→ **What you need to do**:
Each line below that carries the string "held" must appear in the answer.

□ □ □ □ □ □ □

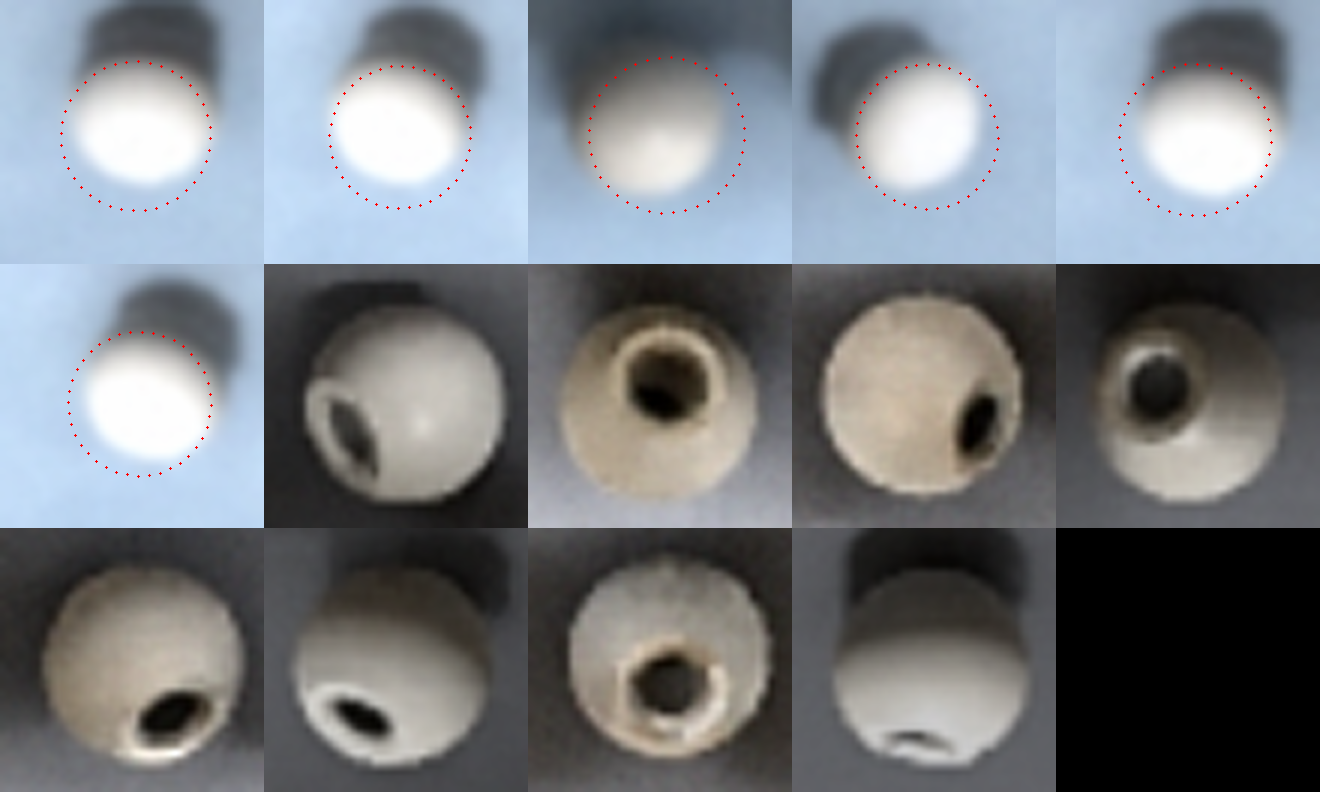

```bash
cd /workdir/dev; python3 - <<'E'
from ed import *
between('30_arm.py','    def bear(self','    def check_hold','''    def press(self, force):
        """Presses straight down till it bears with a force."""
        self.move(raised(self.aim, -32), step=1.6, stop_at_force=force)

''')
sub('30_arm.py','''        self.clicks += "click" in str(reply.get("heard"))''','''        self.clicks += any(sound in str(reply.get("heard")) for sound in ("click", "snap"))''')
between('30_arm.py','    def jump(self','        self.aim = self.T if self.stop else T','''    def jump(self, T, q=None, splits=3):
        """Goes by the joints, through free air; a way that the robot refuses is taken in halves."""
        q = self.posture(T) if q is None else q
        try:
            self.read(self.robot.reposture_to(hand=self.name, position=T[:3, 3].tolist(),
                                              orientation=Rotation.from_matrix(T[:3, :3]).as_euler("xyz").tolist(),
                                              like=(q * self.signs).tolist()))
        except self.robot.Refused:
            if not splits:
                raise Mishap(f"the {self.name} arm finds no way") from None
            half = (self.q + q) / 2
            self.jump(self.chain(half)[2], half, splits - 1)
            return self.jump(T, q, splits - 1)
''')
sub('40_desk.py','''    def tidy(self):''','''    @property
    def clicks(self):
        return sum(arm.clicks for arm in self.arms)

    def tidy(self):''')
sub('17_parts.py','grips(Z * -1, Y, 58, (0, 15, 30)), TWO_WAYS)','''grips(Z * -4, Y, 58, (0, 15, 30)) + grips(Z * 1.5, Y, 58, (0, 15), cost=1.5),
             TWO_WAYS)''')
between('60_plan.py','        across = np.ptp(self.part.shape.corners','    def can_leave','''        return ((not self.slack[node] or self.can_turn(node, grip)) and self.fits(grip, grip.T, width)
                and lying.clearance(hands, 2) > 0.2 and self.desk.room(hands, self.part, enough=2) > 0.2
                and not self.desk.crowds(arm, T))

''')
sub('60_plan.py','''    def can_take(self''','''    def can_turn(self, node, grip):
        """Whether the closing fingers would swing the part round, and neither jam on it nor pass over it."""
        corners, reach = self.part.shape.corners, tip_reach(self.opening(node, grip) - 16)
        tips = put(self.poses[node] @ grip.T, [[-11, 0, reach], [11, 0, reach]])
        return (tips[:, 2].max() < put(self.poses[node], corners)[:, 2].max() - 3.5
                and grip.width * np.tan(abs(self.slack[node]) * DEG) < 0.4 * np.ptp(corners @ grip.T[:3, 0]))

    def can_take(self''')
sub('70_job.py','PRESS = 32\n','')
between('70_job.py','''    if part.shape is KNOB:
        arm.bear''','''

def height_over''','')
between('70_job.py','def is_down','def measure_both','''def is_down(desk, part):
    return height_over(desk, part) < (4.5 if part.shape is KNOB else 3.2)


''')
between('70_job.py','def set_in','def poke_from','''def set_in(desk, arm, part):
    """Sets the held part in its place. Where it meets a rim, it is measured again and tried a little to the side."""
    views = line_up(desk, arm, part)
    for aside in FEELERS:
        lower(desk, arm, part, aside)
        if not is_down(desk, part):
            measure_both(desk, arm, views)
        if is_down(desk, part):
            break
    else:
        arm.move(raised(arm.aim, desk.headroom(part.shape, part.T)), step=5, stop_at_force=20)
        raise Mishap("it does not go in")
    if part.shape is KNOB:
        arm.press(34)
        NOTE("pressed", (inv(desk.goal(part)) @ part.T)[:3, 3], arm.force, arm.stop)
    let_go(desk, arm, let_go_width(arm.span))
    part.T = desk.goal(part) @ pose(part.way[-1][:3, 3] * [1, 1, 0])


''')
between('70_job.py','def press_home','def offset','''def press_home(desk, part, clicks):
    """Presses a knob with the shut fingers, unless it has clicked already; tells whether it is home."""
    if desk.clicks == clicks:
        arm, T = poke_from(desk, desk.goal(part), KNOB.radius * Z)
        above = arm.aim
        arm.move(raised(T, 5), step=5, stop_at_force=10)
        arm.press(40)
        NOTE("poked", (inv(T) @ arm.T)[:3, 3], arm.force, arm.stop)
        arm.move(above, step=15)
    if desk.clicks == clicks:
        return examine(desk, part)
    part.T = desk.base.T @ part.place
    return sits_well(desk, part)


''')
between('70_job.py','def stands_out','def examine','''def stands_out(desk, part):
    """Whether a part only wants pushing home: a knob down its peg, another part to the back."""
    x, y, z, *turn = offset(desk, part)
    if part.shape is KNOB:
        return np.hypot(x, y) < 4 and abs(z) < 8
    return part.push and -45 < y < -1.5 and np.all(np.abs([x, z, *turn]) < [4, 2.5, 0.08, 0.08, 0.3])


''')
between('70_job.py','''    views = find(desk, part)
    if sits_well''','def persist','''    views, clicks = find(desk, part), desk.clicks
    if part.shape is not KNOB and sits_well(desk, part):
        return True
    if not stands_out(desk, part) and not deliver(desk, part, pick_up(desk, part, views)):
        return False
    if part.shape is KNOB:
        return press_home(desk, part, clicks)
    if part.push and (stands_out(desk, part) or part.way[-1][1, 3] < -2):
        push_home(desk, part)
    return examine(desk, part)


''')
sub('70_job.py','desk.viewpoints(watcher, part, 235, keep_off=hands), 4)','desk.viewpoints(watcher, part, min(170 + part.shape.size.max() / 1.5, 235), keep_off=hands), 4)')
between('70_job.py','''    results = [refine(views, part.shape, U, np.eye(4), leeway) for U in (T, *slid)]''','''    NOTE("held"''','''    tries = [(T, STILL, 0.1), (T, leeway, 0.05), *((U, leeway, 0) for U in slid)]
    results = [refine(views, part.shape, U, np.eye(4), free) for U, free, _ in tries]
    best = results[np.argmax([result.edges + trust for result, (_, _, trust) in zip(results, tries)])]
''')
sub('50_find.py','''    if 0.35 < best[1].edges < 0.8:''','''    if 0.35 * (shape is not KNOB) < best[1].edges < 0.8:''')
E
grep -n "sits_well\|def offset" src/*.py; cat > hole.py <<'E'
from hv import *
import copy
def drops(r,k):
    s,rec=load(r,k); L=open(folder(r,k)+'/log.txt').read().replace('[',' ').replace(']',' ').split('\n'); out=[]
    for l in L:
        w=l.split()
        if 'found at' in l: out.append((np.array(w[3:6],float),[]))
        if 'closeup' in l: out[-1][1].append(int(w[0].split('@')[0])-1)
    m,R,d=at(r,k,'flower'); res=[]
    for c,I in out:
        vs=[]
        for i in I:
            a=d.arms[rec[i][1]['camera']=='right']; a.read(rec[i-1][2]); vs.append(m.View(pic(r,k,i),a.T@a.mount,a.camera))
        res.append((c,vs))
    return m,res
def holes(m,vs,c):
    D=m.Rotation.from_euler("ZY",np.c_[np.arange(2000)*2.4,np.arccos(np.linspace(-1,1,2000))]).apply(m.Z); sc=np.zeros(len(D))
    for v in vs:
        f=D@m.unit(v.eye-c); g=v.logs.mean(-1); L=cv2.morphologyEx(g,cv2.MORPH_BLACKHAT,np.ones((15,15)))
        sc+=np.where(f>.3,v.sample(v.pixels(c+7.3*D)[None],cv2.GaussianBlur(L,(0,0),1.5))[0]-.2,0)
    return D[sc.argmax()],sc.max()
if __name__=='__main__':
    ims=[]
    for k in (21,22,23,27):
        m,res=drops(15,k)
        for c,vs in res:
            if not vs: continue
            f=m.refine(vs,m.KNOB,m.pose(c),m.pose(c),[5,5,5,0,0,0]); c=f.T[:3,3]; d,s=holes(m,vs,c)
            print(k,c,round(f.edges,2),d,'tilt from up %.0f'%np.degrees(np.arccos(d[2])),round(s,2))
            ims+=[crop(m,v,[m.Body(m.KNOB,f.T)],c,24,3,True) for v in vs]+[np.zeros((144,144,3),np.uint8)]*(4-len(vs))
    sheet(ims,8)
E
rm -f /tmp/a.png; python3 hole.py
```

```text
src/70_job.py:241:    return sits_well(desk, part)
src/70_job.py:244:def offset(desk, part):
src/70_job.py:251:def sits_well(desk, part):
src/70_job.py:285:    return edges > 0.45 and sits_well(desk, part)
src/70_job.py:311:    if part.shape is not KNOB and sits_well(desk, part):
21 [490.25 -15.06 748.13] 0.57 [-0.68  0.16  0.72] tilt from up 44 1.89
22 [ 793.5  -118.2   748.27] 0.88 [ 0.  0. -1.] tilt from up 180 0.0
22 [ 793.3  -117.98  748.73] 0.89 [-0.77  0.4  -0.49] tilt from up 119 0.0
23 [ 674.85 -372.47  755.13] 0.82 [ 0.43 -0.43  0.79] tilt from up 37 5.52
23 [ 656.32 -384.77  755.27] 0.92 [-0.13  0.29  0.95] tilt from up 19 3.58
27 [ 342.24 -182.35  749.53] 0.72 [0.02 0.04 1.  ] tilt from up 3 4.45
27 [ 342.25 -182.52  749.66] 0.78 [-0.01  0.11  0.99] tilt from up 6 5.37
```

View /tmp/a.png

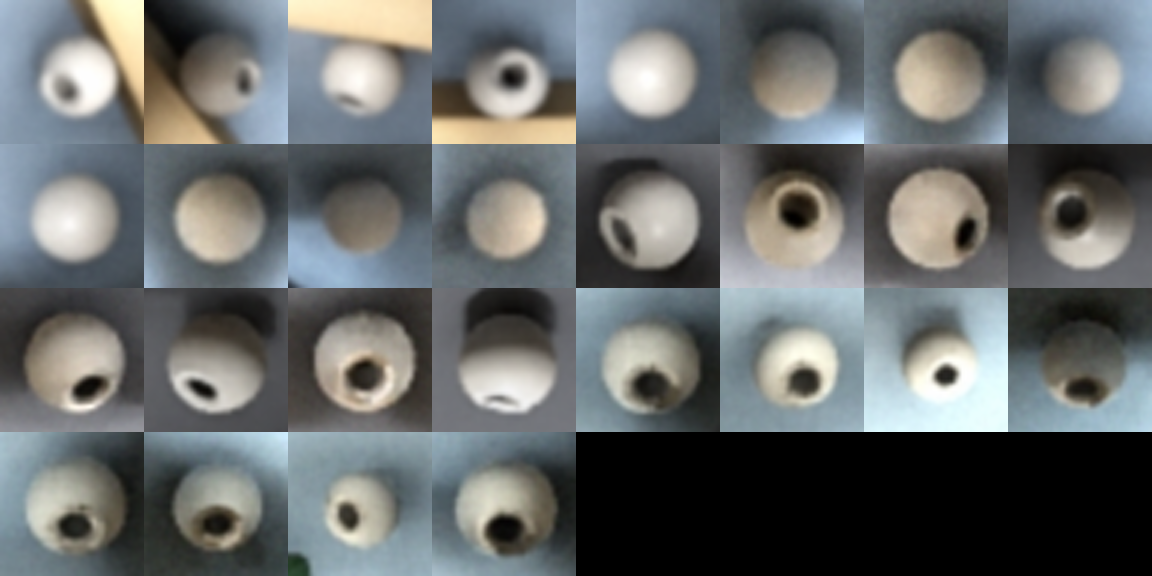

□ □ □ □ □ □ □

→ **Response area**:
    """Sets the held part in its place. Where it meets a rim, it is measured again and tried a little to the side."""
between('70_job.py','''    results = [refine(views, part.shape, U, np.eye(4), leeway) for U in (T, *slid)]''','''    NOTE("held"''','''    tries = [(T, STILL, 0.1), (T, leeway, 0.05), *((U, leeway, 0) for U in slid)]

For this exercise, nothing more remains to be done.